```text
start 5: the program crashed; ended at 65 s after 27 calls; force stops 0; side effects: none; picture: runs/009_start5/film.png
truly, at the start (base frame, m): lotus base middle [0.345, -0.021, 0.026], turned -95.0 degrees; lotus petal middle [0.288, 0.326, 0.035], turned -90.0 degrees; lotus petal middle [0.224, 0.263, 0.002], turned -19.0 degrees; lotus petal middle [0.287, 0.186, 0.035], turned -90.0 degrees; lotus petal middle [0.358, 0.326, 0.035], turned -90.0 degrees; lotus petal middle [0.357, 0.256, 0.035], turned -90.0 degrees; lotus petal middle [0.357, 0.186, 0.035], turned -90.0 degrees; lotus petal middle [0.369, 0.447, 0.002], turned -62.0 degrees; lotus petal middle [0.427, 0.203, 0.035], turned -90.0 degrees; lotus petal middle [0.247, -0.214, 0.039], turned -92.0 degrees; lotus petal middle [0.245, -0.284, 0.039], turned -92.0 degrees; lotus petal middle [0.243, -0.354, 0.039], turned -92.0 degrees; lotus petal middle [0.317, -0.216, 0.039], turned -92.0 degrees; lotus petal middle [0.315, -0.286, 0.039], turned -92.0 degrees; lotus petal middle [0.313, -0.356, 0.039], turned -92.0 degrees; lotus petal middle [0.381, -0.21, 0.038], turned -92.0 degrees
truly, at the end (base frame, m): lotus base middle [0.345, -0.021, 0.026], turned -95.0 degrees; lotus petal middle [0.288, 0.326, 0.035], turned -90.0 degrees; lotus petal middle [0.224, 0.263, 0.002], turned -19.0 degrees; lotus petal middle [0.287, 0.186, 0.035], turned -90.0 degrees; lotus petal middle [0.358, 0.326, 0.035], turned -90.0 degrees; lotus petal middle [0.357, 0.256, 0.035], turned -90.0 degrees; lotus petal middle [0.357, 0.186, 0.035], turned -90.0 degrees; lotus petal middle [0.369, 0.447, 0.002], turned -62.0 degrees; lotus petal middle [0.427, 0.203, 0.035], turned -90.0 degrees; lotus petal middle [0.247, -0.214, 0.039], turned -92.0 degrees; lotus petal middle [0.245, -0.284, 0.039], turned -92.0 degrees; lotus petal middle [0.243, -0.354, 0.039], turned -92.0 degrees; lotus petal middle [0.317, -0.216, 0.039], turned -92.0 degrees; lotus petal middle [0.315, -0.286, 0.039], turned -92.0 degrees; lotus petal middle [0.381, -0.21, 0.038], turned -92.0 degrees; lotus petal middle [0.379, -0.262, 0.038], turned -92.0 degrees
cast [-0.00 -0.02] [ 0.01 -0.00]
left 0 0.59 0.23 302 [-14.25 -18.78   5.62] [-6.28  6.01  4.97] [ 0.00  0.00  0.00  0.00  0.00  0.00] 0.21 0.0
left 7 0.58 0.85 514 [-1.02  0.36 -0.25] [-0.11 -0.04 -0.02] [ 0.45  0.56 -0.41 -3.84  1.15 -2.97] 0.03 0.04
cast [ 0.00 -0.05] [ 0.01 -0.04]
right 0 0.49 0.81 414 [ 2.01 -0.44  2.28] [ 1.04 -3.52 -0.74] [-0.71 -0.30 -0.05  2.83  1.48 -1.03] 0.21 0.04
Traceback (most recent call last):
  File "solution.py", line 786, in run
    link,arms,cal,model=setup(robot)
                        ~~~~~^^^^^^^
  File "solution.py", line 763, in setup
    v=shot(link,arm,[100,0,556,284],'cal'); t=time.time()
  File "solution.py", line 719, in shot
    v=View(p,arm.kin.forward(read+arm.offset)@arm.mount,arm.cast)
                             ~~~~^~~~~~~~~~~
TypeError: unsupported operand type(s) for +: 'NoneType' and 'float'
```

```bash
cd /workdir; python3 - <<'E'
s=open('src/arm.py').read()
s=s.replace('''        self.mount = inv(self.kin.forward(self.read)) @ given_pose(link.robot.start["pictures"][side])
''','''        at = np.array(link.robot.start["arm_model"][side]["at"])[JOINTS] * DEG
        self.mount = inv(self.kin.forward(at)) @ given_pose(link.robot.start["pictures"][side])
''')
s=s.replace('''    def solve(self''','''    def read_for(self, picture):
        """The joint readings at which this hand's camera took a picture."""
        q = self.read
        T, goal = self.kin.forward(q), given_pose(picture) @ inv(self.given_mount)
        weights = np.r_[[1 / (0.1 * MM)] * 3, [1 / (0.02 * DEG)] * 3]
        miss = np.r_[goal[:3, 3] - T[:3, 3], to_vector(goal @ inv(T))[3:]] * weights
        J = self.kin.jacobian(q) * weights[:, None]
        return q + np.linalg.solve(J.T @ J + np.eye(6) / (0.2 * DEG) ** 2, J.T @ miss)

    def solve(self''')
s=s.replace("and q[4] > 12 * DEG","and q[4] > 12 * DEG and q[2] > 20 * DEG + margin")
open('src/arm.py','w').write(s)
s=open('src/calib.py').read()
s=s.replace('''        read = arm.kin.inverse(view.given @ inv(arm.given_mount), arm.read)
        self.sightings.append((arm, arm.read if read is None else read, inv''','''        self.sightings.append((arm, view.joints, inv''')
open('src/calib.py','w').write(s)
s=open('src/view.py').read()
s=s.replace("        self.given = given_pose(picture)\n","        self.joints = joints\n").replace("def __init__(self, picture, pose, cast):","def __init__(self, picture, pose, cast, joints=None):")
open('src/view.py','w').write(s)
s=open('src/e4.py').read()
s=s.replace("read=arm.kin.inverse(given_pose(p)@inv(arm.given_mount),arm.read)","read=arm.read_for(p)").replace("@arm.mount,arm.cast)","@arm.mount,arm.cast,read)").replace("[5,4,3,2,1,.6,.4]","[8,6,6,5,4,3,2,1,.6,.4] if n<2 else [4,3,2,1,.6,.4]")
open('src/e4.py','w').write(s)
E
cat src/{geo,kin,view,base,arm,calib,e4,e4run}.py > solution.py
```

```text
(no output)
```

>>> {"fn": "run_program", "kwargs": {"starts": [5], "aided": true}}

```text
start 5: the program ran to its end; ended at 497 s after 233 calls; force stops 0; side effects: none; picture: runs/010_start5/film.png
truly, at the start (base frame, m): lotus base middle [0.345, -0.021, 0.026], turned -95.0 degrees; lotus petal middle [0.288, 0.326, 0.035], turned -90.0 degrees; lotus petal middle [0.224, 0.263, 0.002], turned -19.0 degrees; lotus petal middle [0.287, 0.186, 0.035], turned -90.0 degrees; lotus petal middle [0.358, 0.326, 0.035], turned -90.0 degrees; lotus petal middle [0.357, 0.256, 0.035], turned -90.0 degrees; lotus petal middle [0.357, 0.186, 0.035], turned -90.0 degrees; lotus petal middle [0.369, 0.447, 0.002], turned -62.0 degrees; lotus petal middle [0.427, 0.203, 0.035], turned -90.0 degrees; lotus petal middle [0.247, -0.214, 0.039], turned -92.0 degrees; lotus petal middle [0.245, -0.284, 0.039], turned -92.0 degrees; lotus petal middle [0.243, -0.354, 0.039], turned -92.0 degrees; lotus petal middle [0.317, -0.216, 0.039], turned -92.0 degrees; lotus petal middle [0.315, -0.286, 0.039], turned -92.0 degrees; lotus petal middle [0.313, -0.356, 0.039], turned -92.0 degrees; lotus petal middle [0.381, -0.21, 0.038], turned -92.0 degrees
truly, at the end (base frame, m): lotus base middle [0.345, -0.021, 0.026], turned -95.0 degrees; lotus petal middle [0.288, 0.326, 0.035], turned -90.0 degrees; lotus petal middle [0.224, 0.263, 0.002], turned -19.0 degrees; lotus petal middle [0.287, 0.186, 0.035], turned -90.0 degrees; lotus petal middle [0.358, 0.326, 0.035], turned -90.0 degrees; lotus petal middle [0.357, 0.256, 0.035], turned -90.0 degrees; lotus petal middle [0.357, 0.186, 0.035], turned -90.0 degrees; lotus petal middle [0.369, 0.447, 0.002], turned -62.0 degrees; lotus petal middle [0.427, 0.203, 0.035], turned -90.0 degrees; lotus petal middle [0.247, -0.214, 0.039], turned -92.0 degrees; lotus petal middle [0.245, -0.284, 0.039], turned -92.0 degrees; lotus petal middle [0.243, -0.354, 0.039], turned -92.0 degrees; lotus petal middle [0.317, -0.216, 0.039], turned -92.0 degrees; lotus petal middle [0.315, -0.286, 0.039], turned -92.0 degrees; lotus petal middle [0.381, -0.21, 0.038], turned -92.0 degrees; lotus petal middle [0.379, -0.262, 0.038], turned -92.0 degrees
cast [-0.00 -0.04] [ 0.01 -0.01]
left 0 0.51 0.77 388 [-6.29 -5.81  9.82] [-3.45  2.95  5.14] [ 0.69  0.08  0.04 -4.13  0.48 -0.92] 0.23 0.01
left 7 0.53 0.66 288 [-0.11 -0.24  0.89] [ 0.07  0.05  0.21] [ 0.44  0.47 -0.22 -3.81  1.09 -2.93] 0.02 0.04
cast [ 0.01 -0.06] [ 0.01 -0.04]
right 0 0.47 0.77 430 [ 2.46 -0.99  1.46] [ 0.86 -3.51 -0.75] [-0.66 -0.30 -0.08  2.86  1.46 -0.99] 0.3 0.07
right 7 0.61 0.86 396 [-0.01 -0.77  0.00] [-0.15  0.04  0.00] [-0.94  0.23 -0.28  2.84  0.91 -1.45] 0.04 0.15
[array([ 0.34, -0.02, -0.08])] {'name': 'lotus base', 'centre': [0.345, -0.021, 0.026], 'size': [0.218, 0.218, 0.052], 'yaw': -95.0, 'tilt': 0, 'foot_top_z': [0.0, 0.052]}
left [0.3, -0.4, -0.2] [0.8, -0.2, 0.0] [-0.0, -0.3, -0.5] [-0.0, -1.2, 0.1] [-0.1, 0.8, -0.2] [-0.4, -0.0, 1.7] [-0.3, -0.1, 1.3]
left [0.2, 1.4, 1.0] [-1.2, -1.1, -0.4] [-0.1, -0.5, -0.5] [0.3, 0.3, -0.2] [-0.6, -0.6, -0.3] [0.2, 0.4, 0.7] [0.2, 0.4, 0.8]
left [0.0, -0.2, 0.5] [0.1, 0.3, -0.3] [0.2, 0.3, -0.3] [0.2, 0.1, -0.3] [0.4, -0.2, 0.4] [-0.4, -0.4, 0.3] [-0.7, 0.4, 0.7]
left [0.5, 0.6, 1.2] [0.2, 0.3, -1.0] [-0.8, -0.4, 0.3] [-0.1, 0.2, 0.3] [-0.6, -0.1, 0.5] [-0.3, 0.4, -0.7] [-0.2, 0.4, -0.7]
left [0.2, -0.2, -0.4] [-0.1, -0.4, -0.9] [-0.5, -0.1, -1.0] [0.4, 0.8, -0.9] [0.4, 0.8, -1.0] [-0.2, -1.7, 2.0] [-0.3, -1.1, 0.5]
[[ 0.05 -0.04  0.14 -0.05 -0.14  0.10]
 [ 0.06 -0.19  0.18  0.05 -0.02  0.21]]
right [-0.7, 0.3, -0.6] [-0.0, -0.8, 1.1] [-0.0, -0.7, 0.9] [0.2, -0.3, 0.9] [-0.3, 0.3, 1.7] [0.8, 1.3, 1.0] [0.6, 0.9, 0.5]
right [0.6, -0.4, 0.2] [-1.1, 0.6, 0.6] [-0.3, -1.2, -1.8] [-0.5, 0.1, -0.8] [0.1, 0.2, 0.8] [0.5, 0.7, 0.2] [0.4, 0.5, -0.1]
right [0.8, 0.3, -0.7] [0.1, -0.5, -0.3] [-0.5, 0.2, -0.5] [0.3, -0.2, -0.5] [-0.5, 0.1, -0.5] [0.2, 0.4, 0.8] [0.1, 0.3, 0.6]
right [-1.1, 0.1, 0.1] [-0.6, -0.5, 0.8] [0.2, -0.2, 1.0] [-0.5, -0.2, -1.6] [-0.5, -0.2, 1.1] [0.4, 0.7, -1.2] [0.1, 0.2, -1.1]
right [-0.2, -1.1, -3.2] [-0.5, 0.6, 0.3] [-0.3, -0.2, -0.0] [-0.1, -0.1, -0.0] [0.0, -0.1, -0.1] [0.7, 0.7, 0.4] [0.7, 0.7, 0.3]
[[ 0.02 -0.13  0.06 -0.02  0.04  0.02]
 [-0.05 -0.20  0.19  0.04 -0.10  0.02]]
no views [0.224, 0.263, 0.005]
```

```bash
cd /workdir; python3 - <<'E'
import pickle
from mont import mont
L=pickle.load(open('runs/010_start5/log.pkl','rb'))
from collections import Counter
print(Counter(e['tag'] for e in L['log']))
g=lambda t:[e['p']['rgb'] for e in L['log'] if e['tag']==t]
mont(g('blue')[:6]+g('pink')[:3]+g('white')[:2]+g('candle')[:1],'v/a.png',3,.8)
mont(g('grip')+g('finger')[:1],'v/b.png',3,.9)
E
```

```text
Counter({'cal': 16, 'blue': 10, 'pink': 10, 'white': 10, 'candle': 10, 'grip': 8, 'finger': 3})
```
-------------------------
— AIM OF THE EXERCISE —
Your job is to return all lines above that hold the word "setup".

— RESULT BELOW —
    link,arms,cal,model=setup(robot)
  File "solution.py", line 763, in setup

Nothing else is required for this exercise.